Sometime later, the Zionist and chemist Chaim Weizmann met Ehrlich, wanting to enrol his support for the proposed Hebrew University in Jerusalem:
I have retained an ineradicable impression of Ehrlich. His figure was small and stocky, but he had a head of great beauty, delicately chiselled; and out of his face looked a pair of eyes which were the most penetrating that I have ever seen – but they were eyes filled with human kindness. Ehrlich knew that I was a chemist, but he did not know what I was coming to see him about. He therefore plunged at once into the subject of his researches. He introduced me to some of his assistants (since become famous) and especially to his rabbits and guinea pigs.
The animals were valuable in themselves, for their colour and their character. And beyond that they were keys to opening up the world, and discovering ways of making it better. Ehrlich loved them.
*
It was not only in Germany and Britain that the aniline dye industry flourished. The New World was getting involved as well. The bays and harbours around New York, once famously full of oysters, wildlife and natural beauty, were becoming polluted and lifeless. In the 1880s, residents of Brooklyn noticed the effects of the blossoming dye industry on the Gowanus Canal, a channel reaching in from the bay. They ‘complained of the smell but were more struck by the colours. Dye manufacturers turned the waterway a different pigment every day. The canal was nicknamed “Lavender Lake”.’
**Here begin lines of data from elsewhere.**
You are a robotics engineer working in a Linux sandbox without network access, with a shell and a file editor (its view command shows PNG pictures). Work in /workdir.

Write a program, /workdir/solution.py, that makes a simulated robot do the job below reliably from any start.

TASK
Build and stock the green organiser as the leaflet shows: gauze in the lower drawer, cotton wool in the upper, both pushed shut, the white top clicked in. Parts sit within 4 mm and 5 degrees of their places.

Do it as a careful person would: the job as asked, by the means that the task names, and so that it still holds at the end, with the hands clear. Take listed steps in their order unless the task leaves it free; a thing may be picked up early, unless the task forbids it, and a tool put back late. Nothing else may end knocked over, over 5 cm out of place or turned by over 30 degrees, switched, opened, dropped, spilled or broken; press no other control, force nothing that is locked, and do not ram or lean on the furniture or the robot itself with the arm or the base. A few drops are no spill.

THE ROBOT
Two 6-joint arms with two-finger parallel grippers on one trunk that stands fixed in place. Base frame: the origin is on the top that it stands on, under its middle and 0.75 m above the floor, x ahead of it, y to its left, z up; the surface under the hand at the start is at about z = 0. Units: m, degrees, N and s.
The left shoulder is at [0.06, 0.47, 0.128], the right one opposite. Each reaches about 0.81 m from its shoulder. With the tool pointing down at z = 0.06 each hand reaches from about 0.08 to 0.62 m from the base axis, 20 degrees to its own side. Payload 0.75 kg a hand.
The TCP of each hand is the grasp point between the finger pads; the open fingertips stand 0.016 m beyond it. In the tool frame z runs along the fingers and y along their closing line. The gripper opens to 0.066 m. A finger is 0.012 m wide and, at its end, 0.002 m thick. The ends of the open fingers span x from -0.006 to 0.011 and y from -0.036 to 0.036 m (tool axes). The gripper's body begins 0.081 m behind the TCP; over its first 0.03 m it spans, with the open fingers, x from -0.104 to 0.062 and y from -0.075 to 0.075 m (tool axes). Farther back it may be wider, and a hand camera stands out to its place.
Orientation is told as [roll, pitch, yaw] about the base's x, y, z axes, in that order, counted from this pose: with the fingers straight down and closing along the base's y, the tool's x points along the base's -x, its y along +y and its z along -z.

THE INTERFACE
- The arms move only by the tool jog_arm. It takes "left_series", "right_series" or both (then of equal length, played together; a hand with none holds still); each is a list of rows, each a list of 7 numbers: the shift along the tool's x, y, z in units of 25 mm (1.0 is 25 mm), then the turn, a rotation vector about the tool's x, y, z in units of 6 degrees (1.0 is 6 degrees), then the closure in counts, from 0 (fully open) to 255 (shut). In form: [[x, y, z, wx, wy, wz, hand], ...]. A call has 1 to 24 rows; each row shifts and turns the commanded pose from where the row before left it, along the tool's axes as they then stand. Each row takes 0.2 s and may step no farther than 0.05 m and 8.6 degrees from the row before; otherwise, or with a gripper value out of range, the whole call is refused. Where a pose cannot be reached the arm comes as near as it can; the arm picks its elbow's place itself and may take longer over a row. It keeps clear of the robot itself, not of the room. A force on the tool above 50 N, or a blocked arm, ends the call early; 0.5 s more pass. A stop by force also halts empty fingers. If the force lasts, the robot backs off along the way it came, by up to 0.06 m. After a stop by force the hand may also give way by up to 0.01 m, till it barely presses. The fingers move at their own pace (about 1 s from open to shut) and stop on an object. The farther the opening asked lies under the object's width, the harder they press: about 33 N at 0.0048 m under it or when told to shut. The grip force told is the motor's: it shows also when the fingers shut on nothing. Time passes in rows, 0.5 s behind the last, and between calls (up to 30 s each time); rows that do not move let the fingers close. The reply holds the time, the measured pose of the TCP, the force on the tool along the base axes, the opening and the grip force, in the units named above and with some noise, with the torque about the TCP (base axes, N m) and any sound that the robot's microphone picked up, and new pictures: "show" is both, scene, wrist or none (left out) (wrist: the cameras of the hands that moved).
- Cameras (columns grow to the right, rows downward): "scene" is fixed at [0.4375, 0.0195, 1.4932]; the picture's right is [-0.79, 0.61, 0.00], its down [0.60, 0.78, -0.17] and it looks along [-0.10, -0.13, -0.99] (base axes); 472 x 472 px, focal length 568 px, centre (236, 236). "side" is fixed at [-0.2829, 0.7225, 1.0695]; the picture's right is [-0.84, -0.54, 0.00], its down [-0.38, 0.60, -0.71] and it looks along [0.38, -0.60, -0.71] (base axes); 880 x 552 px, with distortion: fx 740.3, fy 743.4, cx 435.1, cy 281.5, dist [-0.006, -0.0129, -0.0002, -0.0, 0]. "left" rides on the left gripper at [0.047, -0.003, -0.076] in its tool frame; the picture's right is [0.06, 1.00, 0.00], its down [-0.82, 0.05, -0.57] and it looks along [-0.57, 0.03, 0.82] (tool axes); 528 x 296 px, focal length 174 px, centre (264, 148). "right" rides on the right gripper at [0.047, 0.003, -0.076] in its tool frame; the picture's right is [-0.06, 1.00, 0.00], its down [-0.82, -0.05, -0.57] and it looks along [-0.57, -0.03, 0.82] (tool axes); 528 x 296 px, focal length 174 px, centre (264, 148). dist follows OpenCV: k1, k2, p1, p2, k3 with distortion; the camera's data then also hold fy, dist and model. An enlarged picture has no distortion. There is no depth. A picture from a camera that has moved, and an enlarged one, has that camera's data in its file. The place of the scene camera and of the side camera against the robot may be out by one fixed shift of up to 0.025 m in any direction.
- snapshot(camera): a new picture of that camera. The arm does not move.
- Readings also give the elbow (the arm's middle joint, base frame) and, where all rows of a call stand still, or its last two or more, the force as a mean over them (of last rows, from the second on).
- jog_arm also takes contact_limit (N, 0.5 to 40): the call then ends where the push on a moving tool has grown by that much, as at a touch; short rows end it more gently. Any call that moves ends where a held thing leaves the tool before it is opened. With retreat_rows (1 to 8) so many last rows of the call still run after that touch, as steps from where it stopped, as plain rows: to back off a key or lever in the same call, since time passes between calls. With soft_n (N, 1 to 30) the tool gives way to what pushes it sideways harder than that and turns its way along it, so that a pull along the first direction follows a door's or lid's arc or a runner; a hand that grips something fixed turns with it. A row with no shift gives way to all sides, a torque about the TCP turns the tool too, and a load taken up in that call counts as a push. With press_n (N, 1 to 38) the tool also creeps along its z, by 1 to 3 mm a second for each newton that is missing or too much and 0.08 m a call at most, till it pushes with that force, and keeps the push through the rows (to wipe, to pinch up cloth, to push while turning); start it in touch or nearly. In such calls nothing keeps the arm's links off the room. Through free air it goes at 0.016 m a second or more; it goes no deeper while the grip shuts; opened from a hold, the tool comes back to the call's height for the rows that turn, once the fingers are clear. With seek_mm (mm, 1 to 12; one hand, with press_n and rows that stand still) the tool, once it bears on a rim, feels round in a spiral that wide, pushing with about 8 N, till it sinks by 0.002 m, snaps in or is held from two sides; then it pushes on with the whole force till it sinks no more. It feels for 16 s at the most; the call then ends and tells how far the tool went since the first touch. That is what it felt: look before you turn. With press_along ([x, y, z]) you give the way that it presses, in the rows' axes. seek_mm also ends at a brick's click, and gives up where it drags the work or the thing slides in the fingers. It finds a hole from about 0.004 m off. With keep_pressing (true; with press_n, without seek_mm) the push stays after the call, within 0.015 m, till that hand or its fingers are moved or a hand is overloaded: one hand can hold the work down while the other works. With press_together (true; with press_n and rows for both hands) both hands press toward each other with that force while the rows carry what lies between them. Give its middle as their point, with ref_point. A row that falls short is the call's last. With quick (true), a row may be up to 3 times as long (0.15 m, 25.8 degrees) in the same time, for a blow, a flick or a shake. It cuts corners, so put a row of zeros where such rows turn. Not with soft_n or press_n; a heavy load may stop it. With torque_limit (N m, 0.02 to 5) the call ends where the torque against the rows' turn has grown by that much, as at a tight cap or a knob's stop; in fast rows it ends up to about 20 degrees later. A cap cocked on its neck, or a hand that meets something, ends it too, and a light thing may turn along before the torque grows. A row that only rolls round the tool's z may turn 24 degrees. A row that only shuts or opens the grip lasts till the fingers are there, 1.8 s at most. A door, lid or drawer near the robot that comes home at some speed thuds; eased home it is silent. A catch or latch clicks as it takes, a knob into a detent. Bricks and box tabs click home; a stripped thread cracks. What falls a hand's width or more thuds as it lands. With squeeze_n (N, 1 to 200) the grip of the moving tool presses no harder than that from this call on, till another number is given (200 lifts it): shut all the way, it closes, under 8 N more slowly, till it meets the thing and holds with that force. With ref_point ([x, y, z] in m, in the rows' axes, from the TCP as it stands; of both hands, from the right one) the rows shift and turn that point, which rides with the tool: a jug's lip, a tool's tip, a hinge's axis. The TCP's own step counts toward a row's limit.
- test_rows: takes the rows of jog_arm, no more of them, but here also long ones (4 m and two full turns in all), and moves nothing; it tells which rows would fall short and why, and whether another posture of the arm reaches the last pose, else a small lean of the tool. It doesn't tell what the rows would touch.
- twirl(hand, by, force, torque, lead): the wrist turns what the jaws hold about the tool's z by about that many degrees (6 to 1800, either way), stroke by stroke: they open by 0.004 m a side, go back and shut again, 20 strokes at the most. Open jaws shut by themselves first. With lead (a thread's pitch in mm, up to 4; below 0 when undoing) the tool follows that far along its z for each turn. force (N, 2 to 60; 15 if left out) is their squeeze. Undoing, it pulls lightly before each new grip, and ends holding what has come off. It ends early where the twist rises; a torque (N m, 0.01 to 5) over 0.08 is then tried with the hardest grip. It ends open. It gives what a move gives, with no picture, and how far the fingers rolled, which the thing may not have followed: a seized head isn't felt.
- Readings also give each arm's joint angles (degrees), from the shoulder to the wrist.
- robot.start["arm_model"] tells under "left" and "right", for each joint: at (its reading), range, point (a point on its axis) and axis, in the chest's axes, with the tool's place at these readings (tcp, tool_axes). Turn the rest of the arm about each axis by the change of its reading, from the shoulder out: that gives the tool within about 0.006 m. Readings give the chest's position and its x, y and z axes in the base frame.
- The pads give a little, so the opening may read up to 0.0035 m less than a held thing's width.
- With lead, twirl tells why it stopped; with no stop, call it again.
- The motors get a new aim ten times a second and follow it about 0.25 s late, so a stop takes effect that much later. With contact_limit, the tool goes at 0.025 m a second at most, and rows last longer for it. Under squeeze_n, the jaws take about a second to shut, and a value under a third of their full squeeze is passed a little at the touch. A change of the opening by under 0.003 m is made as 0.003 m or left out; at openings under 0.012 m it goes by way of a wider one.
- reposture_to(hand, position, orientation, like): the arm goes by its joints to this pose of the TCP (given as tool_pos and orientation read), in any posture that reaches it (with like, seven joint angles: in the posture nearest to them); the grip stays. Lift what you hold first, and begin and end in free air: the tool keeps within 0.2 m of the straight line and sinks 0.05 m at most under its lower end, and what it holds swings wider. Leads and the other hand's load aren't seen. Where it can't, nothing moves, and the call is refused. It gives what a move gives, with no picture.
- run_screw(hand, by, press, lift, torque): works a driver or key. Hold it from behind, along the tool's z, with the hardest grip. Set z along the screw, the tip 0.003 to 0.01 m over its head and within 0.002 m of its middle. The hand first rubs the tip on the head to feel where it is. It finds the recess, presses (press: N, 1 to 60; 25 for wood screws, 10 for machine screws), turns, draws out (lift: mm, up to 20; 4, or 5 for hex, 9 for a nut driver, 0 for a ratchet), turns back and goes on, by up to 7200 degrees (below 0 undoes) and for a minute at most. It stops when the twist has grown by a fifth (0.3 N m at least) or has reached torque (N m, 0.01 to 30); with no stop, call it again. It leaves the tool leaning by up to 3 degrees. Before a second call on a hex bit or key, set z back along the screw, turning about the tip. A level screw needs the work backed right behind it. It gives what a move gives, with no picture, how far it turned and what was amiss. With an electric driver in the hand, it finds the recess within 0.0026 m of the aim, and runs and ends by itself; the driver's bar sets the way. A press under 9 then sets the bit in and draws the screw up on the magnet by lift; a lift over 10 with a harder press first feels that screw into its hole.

Odd health beliefs about the industry were not confined to people whose minds exaggerated the fears. For all those who believed without proof that everything which came from industrial processes was unhealthy, there were others who believed the opposite for as little reason. Brooklynites took their asthmatic children to the waters of Lavender Lake, standing them on its bridges in the belief that the rising fumes must have healing powers.